Time Warner stock surged 4% Tuesday after reports claimed activist investor Carl Icahn was building a stake in the content giant, even as Icahn denied he owned even a single Time Warner share.
Reports first surfaced in the New York Post, citing unnamed sources, that several activist investors were considering making a move on the company, including Corvex Management, a fund run by Icahn protégé Keith Meister. Other reports said Icahn himself was building a position in Time Warner, perhaps in a rerun of his 2006 takeover attempt of the company. Later today Icahn himself told CNBC that he did not own a single Time Warner share and was annoyed “that certain speculators use my name to make profits at the expense of other shareholders.”
Time Warner declined comment.
The media giant has been the focus of intense takeover speculation over the past several weeks. The stock declined about 24% in 2015 along with the rest of the programming sector, as cord-cutting, cord shaving and lower ratings have cut into revenue.

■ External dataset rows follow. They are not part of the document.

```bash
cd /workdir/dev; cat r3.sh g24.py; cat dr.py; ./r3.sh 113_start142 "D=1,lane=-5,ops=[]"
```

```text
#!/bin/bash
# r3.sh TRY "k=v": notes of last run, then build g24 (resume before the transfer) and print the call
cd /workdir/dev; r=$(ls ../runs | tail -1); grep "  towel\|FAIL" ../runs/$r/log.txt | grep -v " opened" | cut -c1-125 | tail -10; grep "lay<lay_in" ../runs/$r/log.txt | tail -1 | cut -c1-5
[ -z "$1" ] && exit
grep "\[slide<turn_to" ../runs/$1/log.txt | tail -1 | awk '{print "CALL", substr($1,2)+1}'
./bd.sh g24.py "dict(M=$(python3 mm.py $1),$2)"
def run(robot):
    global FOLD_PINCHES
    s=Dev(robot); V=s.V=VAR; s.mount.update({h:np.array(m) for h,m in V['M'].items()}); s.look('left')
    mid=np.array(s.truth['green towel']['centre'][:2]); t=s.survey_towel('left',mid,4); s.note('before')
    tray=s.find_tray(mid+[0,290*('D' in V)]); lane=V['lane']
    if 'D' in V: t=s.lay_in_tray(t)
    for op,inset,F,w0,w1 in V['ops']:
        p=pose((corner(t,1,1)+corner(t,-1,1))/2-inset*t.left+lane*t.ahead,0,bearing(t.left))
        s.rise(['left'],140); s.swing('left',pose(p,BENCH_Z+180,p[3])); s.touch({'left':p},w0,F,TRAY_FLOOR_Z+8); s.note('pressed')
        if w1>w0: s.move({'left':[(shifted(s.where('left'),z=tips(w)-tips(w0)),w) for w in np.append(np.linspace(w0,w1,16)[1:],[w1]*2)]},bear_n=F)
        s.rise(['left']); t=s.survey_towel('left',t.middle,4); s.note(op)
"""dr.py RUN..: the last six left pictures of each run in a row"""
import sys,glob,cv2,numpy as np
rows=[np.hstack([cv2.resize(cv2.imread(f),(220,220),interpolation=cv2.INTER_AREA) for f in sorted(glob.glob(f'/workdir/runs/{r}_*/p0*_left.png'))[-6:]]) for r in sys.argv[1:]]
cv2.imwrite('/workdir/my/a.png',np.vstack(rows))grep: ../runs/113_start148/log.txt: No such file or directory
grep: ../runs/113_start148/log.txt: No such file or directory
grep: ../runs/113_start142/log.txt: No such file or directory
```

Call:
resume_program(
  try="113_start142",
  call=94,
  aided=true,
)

The last time the company’s stock was in a tailspin, it attracted the attention of 21st Century Fox, which launched an unsuccessful $80 billion bid for the company.
While Time Warner was successful in beating back those advances, some reports suggest that some investors believe spinning off its HBO unit would unlock value akin to subscription video on demand giant Netflix. Netflix stock more than doubled in 2015 and is off to a strong start this year, up about 2% since the beginning of the year.
But others have noted that an HBO spinoff won’t necessarily reap the same gains because it isn’t growing as fast as Netflix.
Time Warner shares were up as much as 4.1% ($2.83 each) in earlier trading Tuesday to $72.44 per share. The stock closed at $71.09 each, up 2.1% or $1.48 per share.